Further highlights include, but are certainly not limited to:
1961 “Lickety Splat” Original layout drawing of Wile E Coyote drawn by Chuck Jones: Original Chuck Jones Production Drawing. Estimate: $5,000+.
1960 “Ready Woolen and Able” five original layout drawings in sequence of a classic Wile E. Coyote and Road Runner gag sequence: Drawn by Chuck Jones. Estimate: $6,000+.

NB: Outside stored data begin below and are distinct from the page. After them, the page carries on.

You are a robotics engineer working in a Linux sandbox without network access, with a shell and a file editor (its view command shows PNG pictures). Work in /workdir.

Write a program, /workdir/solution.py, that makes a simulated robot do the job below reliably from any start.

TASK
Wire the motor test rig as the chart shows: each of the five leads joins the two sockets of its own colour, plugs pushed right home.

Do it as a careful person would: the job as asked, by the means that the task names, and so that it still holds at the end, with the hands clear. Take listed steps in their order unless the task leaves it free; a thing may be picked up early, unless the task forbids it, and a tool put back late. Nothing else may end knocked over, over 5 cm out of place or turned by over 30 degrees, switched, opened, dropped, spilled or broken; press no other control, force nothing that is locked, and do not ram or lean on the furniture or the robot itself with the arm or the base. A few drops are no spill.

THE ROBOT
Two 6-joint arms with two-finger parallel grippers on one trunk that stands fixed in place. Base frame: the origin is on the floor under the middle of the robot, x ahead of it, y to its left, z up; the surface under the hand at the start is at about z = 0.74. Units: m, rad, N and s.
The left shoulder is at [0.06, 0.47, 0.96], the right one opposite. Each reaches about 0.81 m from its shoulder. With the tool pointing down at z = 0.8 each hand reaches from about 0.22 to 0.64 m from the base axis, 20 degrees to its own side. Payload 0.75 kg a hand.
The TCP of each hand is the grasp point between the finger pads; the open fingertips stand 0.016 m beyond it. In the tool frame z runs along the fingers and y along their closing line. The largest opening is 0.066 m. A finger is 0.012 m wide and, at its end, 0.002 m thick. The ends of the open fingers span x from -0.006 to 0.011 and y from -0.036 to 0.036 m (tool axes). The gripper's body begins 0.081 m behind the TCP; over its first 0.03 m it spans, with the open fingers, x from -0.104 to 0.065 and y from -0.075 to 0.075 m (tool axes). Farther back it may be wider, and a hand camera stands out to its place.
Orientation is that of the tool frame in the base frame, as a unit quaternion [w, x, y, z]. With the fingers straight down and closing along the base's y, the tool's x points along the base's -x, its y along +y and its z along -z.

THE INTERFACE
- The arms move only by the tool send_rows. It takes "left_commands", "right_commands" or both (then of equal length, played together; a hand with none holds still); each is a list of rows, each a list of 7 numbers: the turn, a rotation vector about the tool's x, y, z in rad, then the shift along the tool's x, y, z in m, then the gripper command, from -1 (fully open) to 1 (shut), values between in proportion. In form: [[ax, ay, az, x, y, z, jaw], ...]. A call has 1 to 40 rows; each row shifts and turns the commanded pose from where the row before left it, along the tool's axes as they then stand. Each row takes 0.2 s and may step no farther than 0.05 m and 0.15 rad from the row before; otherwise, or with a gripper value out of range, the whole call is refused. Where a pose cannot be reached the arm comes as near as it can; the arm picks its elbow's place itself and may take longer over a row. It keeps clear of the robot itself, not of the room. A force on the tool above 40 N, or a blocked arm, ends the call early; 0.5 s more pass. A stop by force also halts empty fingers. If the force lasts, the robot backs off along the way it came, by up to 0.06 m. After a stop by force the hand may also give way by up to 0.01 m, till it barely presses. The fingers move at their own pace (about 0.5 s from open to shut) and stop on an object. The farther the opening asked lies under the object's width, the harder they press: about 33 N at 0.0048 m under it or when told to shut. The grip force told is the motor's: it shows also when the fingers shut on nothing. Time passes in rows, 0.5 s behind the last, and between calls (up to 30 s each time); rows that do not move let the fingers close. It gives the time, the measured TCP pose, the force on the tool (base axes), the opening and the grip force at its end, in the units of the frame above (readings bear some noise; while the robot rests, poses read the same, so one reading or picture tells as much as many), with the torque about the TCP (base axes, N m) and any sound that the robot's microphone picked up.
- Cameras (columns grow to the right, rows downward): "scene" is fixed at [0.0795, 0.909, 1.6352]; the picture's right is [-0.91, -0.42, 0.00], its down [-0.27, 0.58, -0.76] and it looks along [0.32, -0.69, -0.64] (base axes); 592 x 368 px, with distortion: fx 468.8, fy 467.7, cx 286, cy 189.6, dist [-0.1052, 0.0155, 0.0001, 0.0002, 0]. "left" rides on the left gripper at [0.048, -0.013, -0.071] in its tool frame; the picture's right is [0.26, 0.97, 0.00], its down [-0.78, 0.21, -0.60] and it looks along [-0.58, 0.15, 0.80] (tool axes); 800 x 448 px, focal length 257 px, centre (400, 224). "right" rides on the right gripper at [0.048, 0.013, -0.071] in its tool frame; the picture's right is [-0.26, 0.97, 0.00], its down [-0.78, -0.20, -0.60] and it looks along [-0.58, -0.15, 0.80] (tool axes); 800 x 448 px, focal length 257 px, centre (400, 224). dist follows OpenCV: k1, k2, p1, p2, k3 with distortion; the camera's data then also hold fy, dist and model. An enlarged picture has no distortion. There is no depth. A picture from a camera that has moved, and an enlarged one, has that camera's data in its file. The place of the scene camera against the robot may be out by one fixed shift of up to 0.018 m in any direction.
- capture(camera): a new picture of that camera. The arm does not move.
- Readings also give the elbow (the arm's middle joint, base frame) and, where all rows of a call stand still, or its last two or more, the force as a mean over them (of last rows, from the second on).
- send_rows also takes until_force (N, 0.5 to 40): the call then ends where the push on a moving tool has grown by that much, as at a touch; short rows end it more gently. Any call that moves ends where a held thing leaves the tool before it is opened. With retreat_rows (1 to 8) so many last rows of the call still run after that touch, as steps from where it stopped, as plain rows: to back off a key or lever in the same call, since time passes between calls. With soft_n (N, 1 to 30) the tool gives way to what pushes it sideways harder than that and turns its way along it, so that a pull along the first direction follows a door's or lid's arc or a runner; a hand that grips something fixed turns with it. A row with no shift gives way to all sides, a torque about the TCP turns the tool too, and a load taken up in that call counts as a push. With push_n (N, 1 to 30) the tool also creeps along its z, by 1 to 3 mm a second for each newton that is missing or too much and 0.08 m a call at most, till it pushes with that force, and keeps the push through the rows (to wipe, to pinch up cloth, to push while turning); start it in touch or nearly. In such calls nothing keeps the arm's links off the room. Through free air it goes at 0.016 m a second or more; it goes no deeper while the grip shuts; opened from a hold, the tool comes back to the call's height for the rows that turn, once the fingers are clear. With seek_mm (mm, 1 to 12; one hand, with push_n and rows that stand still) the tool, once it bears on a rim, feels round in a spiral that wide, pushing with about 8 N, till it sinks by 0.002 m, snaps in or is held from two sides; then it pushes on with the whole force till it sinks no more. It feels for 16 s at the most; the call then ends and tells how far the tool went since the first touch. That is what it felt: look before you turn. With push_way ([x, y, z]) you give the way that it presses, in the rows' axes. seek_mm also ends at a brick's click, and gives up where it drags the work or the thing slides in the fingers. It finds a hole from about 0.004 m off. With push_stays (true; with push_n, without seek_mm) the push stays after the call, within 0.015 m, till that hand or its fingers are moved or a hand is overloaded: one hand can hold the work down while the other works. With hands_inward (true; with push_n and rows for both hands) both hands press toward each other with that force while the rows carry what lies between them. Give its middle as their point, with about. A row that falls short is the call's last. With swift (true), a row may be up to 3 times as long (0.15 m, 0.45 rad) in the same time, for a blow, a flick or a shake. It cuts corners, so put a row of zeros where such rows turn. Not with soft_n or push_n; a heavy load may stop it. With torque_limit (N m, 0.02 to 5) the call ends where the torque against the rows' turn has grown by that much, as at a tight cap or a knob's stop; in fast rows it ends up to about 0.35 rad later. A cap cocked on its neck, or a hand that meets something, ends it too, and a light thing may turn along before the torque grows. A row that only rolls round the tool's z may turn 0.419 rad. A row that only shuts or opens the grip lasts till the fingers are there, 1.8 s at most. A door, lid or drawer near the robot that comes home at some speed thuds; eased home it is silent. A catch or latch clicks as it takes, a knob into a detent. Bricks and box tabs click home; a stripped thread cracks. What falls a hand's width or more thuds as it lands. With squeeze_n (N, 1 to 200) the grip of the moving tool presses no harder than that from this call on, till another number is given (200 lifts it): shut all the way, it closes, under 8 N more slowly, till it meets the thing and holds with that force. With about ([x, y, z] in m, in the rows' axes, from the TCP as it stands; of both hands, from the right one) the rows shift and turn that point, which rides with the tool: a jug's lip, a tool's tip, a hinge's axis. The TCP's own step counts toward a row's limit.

1953 “Duck Dodgers in the 24-½ Century” background layout/concept art for the first appearance of Daffy Duck as Duck Dodgers and the first named appearance of Marvin Martian: Duck Dodgers was a take-off on Buck Rodgers and it introduced the world to Marvin Martian, one of Jones’ most popular and enduring characters. The artwork may be from the hand of Maurice Noble, who did the layouts for the film. A special piece of Looney Tunes history, estimated at $3,500+.
Road Runner and Wile E. Coyote hand painted studio publicity cel set up, on studio hand painted background, of two of Chuck Jones most famous characters: Hand-signed by Jones and one of the nicest Road Runner and Coyote set ups Heritage experts have seen. Estimate: $2,500+.
1995 Michigan J. Frog Set Up: In 1995, Jones directed the follow up to his legendary short “One Froggy Evening, called “Another Froggy Evening.” This specially prepared cel and background toured with a major exhibit that traveled the U.S. to showcase artwork form the cartoon. This is a one-of-a-kind hand painted “EXHIBIT ONLY” cel and one of the best Michigan J. Frog set ups ever. Estimate: $3,500+.
1966 “Dr. Seuss How the Grinch Stole Christmas” hand-painted production cel from the classic Chuck Jones holiday classic. Estimate: $3,500+.